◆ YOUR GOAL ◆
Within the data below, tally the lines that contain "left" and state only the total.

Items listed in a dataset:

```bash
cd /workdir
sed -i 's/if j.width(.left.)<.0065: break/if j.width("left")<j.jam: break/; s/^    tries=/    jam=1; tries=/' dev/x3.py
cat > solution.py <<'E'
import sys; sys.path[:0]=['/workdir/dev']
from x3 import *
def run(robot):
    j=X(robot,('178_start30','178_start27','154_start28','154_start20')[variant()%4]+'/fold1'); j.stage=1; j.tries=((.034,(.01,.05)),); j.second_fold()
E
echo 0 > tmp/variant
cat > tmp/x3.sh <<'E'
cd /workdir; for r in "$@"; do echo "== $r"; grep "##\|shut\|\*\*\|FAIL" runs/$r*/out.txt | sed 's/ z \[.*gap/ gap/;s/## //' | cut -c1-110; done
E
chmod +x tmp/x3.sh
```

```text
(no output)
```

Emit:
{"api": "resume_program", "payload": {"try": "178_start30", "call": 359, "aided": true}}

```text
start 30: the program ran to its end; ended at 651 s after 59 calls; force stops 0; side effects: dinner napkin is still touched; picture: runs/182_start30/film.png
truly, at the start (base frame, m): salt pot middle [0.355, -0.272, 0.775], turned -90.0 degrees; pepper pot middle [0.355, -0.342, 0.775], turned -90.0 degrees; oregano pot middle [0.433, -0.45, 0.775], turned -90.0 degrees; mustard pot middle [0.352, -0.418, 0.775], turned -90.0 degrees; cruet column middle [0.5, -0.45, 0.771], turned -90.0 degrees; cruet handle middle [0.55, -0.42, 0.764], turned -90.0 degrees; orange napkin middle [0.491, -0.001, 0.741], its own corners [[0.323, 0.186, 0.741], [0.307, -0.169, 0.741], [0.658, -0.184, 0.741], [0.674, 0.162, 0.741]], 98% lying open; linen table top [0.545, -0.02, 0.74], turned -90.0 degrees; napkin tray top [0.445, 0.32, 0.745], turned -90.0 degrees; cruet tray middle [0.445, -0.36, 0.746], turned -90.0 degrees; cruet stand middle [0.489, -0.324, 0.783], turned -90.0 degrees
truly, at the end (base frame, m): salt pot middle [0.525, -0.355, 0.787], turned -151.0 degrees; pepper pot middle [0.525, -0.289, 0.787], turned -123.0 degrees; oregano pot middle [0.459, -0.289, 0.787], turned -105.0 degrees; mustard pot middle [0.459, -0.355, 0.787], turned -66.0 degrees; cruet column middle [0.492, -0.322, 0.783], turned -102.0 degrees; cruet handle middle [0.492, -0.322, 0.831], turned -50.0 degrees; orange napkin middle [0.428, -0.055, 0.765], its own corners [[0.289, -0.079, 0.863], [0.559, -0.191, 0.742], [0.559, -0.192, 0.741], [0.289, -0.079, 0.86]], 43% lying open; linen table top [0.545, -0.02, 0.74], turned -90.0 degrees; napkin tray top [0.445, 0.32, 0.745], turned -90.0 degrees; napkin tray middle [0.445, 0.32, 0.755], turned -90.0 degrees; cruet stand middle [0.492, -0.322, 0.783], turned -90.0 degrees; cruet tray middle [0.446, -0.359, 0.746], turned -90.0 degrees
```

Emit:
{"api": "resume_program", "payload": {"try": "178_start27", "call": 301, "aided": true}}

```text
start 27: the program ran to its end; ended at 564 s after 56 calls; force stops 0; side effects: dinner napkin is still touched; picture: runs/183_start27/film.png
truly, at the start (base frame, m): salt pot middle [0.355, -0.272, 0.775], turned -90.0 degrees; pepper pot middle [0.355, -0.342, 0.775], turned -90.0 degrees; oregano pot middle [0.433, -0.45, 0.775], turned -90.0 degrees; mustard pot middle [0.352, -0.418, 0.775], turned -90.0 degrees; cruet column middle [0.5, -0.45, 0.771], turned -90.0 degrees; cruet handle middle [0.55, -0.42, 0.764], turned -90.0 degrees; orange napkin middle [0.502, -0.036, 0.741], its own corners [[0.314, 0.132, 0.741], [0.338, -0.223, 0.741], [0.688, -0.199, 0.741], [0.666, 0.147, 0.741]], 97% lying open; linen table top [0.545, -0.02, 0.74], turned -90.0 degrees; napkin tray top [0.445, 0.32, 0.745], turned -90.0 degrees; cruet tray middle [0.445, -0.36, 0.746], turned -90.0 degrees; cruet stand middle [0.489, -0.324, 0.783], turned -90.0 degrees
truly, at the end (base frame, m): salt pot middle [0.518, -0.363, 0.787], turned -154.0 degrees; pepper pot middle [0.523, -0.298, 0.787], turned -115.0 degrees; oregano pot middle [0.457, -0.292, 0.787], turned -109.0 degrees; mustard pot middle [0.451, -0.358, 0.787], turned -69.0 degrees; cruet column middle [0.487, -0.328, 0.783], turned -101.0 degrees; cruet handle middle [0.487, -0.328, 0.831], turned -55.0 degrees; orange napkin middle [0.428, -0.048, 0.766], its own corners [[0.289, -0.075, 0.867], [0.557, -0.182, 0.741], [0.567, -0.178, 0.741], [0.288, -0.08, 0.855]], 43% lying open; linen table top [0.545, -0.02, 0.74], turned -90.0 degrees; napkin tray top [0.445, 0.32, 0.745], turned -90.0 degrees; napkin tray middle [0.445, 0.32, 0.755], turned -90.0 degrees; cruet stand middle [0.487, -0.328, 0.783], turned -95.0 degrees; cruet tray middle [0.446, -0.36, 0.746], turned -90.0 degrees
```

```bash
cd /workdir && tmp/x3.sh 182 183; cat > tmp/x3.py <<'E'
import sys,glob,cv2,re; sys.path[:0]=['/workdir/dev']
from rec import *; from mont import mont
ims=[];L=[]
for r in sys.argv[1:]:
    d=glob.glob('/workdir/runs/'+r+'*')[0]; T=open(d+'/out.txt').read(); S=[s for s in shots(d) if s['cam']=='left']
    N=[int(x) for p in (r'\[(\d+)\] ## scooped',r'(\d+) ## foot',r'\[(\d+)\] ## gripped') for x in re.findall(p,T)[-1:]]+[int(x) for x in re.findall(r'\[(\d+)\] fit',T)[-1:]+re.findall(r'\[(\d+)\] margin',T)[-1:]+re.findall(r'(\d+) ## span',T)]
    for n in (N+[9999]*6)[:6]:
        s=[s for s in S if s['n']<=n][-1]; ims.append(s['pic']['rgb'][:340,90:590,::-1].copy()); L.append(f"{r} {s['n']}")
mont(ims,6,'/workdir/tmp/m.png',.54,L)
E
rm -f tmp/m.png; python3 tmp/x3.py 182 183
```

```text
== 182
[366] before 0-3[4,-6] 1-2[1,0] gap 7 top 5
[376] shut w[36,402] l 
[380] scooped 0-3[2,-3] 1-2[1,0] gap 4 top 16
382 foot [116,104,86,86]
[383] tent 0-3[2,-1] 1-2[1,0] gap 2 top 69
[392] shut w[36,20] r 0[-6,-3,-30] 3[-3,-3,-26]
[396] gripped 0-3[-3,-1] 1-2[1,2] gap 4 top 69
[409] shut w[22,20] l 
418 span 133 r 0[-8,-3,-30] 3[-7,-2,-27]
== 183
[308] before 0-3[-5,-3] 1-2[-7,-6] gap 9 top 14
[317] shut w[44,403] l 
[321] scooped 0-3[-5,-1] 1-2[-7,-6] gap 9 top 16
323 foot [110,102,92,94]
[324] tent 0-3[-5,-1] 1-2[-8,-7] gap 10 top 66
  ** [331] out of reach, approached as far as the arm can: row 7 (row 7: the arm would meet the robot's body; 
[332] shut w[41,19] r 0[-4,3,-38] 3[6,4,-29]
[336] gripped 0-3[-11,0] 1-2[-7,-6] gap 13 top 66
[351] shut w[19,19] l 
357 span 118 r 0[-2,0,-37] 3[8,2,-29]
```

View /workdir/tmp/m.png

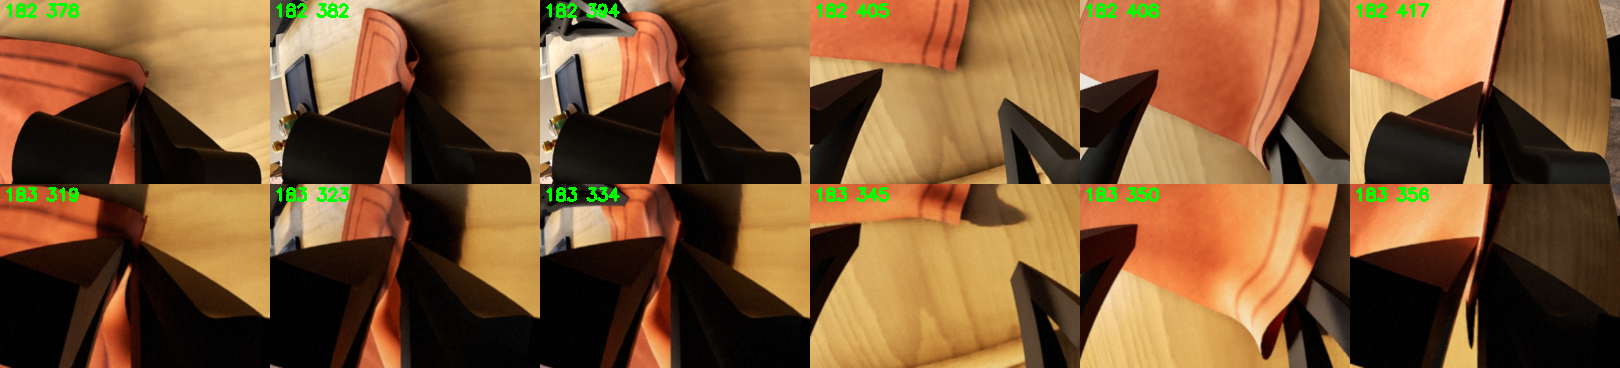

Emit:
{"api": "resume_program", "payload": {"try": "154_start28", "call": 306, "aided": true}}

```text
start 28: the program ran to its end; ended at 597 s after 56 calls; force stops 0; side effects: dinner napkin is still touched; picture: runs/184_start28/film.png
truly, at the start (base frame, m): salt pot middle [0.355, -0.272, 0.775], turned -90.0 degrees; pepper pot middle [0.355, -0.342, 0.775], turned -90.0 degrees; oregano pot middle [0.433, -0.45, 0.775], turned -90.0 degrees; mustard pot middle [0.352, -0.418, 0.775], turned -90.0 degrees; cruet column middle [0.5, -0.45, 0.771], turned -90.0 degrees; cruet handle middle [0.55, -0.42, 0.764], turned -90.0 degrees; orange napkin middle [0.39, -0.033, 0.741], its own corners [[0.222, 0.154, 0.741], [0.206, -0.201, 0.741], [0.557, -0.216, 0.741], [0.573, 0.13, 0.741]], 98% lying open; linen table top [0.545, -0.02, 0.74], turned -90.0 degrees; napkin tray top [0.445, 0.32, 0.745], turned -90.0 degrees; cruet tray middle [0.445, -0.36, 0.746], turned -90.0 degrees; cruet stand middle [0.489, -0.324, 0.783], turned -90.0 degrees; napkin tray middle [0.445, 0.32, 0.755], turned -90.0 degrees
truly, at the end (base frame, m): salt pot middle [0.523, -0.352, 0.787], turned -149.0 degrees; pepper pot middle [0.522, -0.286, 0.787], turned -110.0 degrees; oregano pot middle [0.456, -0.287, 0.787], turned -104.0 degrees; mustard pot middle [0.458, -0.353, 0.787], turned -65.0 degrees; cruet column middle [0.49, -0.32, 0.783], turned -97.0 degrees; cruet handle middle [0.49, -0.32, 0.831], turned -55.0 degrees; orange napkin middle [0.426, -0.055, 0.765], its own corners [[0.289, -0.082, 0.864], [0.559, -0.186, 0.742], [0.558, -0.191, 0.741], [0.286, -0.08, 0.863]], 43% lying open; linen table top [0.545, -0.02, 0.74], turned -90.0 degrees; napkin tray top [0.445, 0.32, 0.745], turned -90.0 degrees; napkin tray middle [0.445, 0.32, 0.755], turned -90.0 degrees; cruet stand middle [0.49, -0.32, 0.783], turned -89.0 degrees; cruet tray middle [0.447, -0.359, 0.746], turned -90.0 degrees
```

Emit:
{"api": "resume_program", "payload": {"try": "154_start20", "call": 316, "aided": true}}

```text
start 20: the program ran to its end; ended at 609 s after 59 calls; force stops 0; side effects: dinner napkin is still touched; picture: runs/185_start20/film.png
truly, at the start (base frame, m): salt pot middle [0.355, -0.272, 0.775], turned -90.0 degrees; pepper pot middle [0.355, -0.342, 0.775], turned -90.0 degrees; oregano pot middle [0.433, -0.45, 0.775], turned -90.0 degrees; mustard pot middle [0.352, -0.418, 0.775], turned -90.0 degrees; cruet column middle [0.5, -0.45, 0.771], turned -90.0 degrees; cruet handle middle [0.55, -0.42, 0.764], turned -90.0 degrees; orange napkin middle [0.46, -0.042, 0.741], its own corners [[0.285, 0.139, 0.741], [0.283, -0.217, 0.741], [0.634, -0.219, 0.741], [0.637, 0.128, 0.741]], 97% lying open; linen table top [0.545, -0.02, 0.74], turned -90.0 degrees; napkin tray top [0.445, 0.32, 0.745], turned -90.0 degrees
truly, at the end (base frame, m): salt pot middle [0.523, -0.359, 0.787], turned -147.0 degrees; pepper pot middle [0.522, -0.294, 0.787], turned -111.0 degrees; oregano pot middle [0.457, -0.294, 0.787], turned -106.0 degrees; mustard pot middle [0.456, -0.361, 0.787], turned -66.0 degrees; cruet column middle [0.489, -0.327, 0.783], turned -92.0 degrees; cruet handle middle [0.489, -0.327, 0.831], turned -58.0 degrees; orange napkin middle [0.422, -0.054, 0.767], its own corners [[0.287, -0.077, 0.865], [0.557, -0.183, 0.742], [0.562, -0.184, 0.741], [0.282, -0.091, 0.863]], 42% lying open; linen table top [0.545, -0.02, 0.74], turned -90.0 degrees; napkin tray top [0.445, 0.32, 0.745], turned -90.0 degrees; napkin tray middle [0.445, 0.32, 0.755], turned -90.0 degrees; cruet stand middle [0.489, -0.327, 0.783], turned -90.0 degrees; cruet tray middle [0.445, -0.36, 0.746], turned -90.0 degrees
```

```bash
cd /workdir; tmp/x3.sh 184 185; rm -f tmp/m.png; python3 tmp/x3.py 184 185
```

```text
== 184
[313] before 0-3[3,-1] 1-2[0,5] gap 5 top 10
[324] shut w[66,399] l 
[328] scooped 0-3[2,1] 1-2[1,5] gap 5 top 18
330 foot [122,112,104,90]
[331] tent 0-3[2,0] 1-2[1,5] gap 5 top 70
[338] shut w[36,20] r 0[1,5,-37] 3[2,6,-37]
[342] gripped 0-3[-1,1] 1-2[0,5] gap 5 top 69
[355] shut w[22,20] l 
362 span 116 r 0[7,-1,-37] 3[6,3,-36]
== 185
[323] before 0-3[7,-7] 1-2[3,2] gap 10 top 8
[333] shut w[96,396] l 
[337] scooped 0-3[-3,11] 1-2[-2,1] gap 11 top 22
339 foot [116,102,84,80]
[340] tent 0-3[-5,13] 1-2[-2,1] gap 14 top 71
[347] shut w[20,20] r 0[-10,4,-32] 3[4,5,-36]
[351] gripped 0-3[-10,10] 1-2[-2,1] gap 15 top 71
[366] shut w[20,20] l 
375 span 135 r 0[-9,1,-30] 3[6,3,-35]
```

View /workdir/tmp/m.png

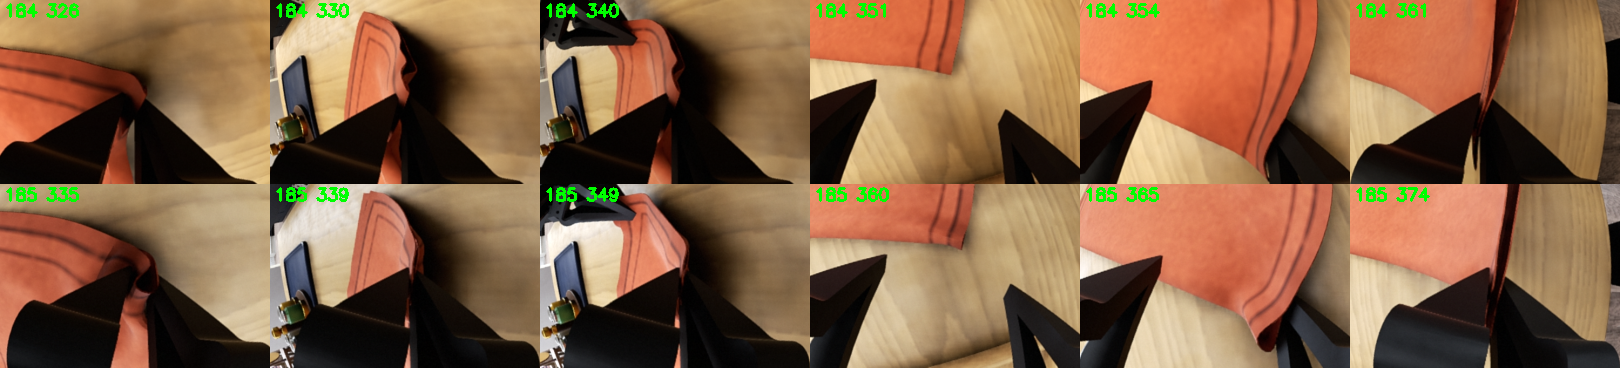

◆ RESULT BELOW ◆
2